Now she’s silent.
Gripping the back of my neck, I turn on the people entering the room to avoid their curious stares. “I didn’t want to mention it before, but she started at Lindon this fall.”
A small breath comes from the other end of the phone. “I-I had no clue. Wow. Her parents…”
“I don’t think much has changed between them,” I reply grimly, clenching the phone tight in my hands. “Which is exactly why I doubt she’ll want to come home with me. I know for damn sure she has nowhere else to go though.”
Mom’s heart gets the best of her like it always does in situations like these. She’s had a soft spot for Ivy since the day I invited her inside. Ivy’s first bakeware set was bought for her birthday by my mother. For Christmas, Mom bought her recipe books. Ivy admitted she had to hide them because her mother didn’t like her getting things from people, and I didn’t realize until much later that it was because her family couldn’t afford anything themselves.
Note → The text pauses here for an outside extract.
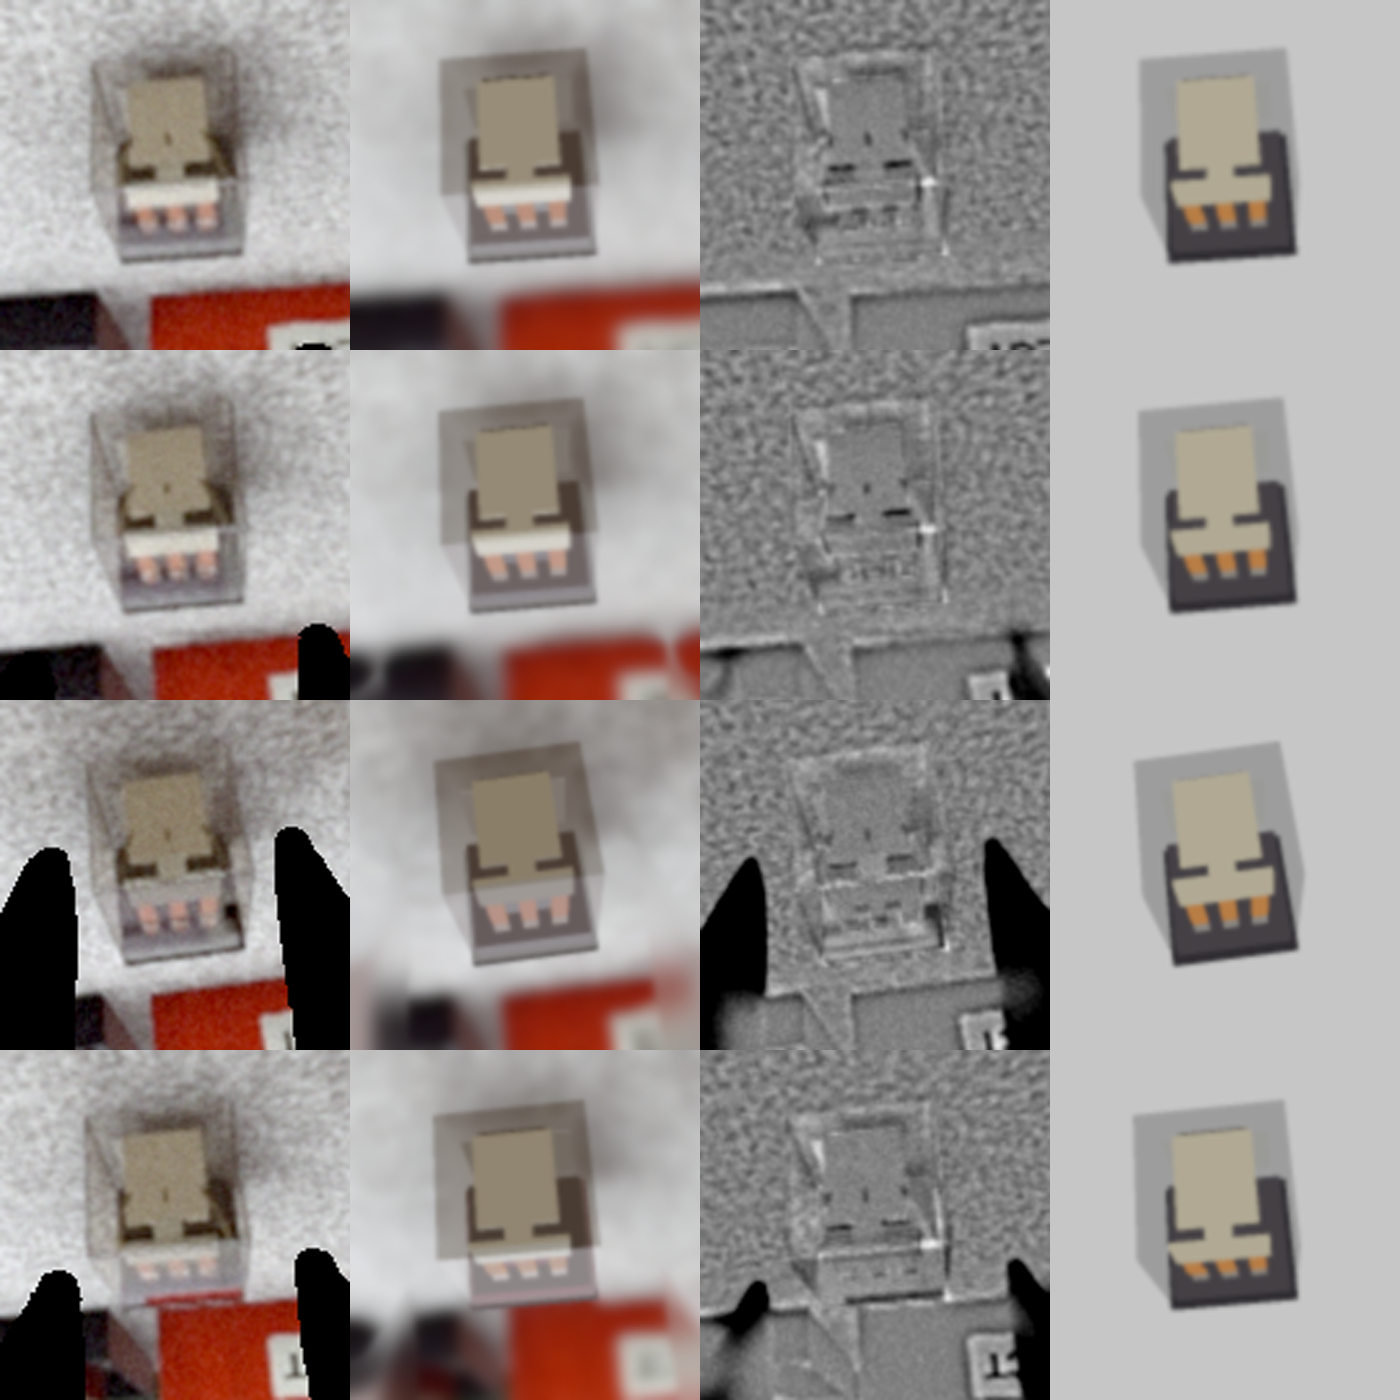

Birthdays were no more than a birthday card and song and Christmases were whatever they could scrape together for candy-stuffed stockings and a couple toys under the tree. “That poor girl. Nobody should spend a holiday alone, Aiden. What can we do?”
“There’s nothing we can do. Look, I need to get to class but I’ll talk to her
later. She’s been staying with me and the guys for a little while. Maybe keep this to yourself for now, okay?”
“Aiden—”
“You know what Dad will say.”
He’ll tell me I need to focus on football, not women. He’s not wrong, but Ivy isn’t some co-ed I have class with or see at parties on occasion, and they both know it. That’s probably why Dad would worry I’d get distracted. You can’t let people who mean nothing to you get inside your head because none of them matter.
Ivy does.
She always has.
She reluctantly agrees. “Fine. If she doesn’t want to come here, I’ll understand. We can figure something else out.”
She’d want to?
As if she can read my mind, she says, “I never understood why her parents were so resigned with her. It always made me so angry. She was such a sweet girl, Aiden. You know how much I adored her. I doubt that’s changed any, but time…it can certainly impact a person.”
My jaw ticks. “For now, wait until I let you know what she wants before you bring it up to Dad. And don’t tell her parents, I know you still talk to them.”
There’s another momentary pause. “I ask about her, you know. But they never have anything much to say. That’s all we talk about in passing because somebody needs to ask about her in this town.”
I don’t know what to say to that.
“I’m glad she has you again, baby boy. She needs someone in her corner. That was always you for her, and I’m glad it’s no different now. Fate has a funny way of reminding us what’s important in life, doesn’t it?”
Squeezing my neck before nodding a few times, I click my tongue. “I’ll talk to you later, yeah?”
“I love you, Aiden.”
“Love you too.”
When I click the END button, I stare at the blank screen for a minute before sliding it into my back pocket and heading inside as the professor goes through attendance.
I already know what Ivy is going to say when I tell her about Thanksgiving, which means I need to convince her—tell her to think of herself for once. But I feel for her situation. If I were in her shoes I wouldn’t want to go back to that place either.
Someone bumps my arm, and I look up to see Caleb looking at me with pinched brows. He mouths, You good?
I can only manage to nod, paying attention to the lesson and telling myself I’ll figure shit out with Ivy when I get home. But the infectious woman with a fiery personality consumes me like always.
Some people grow from the chaos because that’s how they survive, and others thrive in it because chaos is all they know.
Ivy does both.
But being a survivor doesn’t mean she’ll want to come back to the house that holds most of our memories, and the more I think about it, the more I realize I’m not sure I want that either. We’re building new ones together that could mean ten times more if she’ll let it.
This is why I’m Chaos, she’d once said.